In Those Moments of Less Than

WordPress Daily Prompt – Substandard

Actual blog post time!

I hate to actually get a little bit personal in a bloggy way but I’ve been wanting to let this load off my shoulders and this prompt is just perfect for it.

Substandard, shoddy, third-rate, below rate, sub-par, crummy, lousy ….

I’m going to go ahead and put a confession out there: I’m insanely and unnecessarily hard on myself.

I’ve gotten better as the years have gone by but there was a point when it was all or nothing and I frequently just opted for nothing as I figured I would never even dream of achieving “all”.

Even now, when I’ve learned to accept compliments and recognize the things I’ve achieved I have moments where I feel like a complete and total failure.

Last night was a complete and total failure night. I ended up sitting on my bed in tears repeating to myself that I was not a failure.

But I felt like one.

I’m a single mom and my daughter is a preteen with an attitude bigger than life. I’m behind in school work. I don’t understand the homework. My house isn’t clean enough. My younger dog seems to have forgotten his training. My older dog is having none of it and is letting everybody know. My load at work has doubled and my stress has tripled (which has snowballed and led to some of the other things).

By the end of Sunday night it was all I could do to simply hold it together and in the end I couldn’t accomplish that either.

I felt completely substandard.

I think it’s easy, especially these days when we have social media to egg on these perfect images of life, to feel that way.

It’s important to remember that everyone struggles, we all have our moments where we feel less than. It’s how we handle them that counts.

Allowing those moments to take over and consume us will only lead down a path of more doubt, more confusion, more self loathing.

Take it from someone who has been there and done that. It’s not fun.

It sounds ridiculous, I thought so at first too, but when I’m having a moment where I feel like a failure I talk myself up. People laugh, “Oh you talk to yourself! Har har!” Damn straight I do. And you know what? It works.

I repeat some of the things I’ve achieved.

Sometimes they’re the simplest of things: I cooked dinner. We have a place to live and food. I have a job.

But sometimes those simple achievements are the ones I really need to appreciate.

It Comes with the Territory

WordPress Daily Prompt – Territory

Today I’m breaking the mold. I’m writing an actual blog.

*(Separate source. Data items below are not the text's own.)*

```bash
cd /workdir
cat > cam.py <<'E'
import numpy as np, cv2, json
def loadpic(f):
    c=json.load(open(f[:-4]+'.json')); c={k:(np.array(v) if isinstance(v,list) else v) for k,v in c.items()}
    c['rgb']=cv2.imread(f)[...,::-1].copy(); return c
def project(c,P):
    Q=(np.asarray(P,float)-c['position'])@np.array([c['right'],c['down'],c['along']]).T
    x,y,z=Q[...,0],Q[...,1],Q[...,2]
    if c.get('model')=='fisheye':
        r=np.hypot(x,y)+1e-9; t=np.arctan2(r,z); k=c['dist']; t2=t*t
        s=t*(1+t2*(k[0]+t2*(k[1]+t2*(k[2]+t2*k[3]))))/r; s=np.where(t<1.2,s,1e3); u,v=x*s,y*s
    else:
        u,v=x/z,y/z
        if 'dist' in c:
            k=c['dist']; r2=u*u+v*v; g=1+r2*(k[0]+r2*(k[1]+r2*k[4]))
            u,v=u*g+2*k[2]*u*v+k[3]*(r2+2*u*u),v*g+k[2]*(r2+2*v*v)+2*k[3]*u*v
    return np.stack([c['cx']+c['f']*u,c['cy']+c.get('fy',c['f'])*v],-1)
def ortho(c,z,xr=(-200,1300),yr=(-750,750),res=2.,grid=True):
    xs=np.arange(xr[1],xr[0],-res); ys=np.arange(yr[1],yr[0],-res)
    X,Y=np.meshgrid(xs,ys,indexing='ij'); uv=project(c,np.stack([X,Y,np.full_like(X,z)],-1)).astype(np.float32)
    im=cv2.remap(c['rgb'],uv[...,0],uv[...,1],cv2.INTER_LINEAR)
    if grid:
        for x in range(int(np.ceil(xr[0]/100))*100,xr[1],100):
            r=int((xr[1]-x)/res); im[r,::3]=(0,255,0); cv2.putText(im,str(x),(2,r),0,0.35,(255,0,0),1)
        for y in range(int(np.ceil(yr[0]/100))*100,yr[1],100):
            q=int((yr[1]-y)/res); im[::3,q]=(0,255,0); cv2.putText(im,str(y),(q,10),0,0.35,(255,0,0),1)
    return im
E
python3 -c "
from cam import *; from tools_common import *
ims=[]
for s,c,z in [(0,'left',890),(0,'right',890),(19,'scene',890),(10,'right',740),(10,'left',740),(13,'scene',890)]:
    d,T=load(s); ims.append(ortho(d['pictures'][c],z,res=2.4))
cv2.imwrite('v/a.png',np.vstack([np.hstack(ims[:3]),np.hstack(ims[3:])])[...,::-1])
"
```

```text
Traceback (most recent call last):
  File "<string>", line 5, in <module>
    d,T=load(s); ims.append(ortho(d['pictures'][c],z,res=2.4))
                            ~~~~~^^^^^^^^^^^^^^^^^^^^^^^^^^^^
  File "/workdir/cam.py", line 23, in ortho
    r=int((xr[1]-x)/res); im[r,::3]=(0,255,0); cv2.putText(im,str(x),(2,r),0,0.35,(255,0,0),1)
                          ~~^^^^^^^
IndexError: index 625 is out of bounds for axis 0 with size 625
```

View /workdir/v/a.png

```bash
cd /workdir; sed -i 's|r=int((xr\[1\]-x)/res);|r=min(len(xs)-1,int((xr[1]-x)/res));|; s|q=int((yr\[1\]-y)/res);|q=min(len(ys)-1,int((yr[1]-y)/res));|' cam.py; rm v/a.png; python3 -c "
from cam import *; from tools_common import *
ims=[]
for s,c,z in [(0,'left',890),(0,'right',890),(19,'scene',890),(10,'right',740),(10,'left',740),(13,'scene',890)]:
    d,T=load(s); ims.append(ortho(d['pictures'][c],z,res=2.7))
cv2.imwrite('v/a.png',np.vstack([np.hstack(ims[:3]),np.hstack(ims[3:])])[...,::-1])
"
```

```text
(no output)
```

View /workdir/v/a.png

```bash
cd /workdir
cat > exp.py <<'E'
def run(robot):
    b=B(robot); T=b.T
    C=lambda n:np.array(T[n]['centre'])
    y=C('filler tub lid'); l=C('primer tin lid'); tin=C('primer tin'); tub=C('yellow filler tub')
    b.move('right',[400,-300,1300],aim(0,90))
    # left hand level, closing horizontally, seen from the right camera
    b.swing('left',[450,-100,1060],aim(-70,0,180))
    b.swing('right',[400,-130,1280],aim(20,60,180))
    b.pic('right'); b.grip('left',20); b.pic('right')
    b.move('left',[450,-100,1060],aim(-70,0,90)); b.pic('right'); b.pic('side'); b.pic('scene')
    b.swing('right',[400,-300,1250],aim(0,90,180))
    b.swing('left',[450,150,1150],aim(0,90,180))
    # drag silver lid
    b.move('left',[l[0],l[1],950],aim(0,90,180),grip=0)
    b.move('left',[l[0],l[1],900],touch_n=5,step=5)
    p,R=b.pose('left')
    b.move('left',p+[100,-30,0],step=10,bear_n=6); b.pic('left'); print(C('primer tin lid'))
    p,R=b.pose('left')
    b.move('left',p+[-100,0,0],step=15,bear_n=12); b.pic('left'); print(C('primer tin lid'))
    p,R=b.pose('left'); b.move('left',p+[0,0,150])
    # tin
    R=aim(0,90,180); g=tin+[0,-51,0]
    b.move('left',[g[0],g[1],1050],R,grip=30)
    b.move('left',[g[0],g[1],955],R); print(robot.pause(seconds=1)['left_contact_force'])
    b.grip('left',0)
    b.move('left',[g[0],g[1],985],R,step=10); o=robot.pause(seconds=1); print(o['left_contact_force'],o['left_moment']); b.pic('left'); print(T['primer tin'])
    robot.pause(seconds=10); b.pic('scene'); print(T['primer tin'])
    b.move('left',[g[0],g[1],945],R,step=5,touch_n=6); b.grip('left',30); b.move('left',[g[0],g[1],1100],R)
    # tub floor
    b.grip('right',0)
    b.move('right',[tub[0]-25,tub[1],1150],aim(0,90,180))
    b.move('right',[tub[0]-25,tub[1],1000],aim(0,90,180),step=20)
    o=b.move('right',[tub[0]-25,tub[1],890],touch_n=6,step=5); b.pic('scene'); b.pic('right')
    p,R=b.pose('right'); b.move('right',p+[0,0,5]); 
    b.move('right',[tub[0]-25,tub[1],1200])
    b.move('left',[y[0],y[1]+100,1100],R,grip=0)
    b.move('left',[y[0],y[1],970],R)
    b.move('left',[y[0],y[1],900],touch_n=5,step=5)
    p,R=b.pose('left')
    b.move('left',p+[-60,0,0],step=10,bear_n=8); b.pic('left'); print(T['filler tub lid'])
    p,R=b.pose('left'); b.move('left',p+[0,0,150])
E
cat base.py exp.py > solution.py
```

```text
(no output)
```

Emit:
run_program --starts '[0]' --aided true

Creative writing is my territory, I’ve been doing it for as long as I’ve been able to write I guess. While other kids were playing barbies and trolls (child of the 80’s/90’s folks) my mom was hauling home boxes of recycled copy paper for me to scrawl little stories across.

After a while I got really savvy and started stapling them into legit little copy paper books. I’m pretty sure my mom still has them.

I remember in one of them a family went on vacation. The two little girls in the back kept asking that dreaded four word question, “are we there yet?” In fact, they asked so much that when they tried to get the parents attention to inform them of an actual issue like, ya know, luggage falling off the top of the car, the parents ignored them.

They finally arrive at their destination to find a trail of spilled suitcases in their wake. Classic. I even drew little pictures. The people were stick figures but come on, I had just penned a masterpiece, the pictures were not my concern.

I did this for years, I wrote stories any time I figured I was about to fail a class. Inevitably the teacher would say I had great talent and pass me. This may explain why I have no firm grounding in math yet am half way through a master’s degree in economics (with a 3.7 thank ya very much).

I never took any formal creative writing classes until my senior year of high school.

Imagine my shock when I barely passed.

How could that be?! I was good at writing! It was the only thing I considered myself to be good at!

I was good at writing but absolute junk at editing. In fact I don’t think I had ever consciously edited anything I wrote. And grammar, commas, semi-colons … oh my. Let’s not discuss those.

The point to all of this is something that has been on my mind pretty heavy lately. That is living with passion. Passion for who you are, for what you’re doing and how you’re doing it.

There is nothing more attractive than that passion for life, for music or art or whatever your poison of choice is.

Everyday we make a conscious choice. We decide, over and over, how we’re going to live; what path we’re going to walk. That choice affects everything, not only ourselves but the things we interact with.

Call me a hippie, I’ll own it, but we’re connected in every way to each other and to the universe around us. We may not fully understand it yet, we may live our entire lives wondering just how exactly it works but there’s no denying that we are.

So my call to action today is this. Own your territory. Find it, love it, embrace it and be passionate about it. Use it for the better, use it for others but most of all, use it for yourself. If you find that one thing, one person, one moment that can light your world on fire, grab it and do not let go.